I grew up in a town called Denmark, South Carolina--like Denmark in that other country. It was a pretty big place then and is a very big place now, but I can't tell you how many people live there. My mother and father were married and my mother's name was Julia and my father's name was Henry. They had eight kids: five girls and three boys. My mother told me she was pregnant with me when my grandma died. I don't know anything about my grandparents, except I think they died in about 1922.

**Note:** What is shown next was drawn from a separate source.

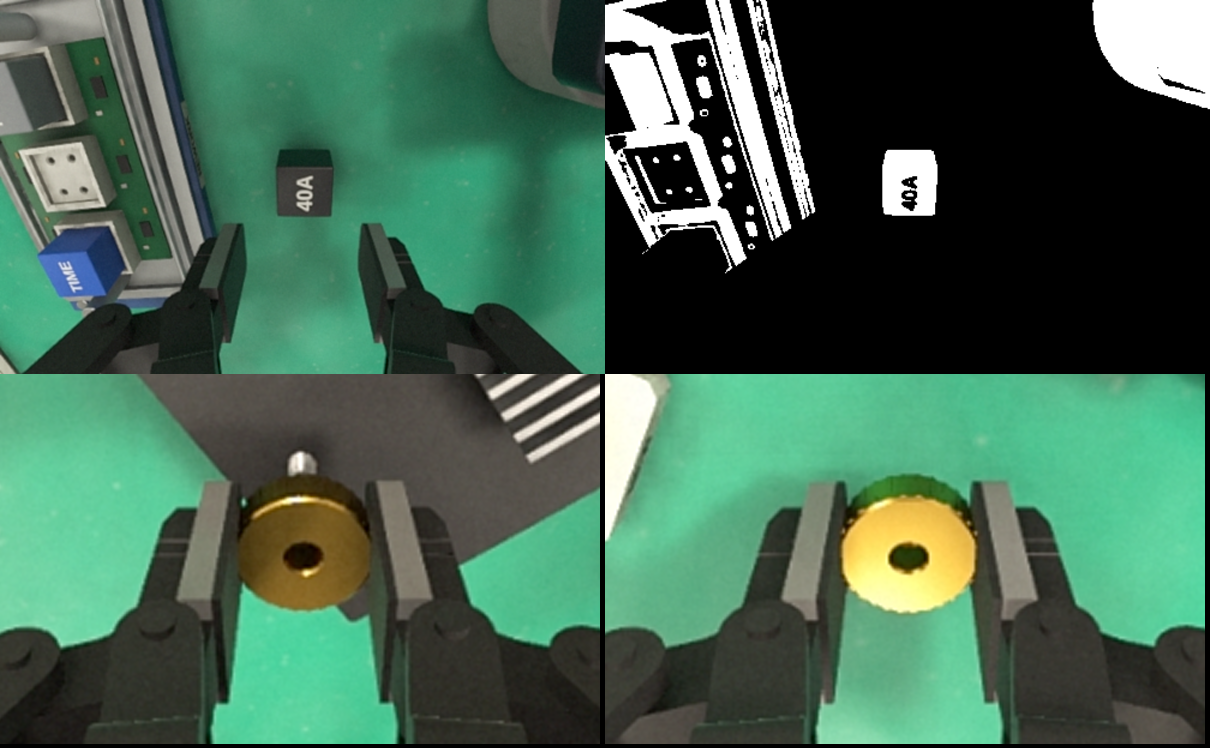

The eldest sister was Lumisha. She was four or five years older than Willie, my oldest brother. He was three to four years older than the next brother, who was Henry. That brother was about two years older than Daisy, the next sister. And Victoria, the next sister, I would say was two and a half years younger than Daisy. Then comes Margaret, who is two years older than me. Then there's me. So that's the five girls. My brother Julius, he's the baby. I'm five years older than Julius. That makes me the seventh child--the lucky one.

My father left when I had to be about five or six. He was supposed to be the father of all the kids but I wouldn't know about that. I really don't know too much about him. I don't know the reason why he left. I don't know how it happened. My mother didn't give a reason. She didn't say why he left. Nobody asked no questions then and they didn't get no answers. In those days you didn't ask questions. If you tried, they'd say, "Get out of here." And that was it. Children today can ask their momma anything.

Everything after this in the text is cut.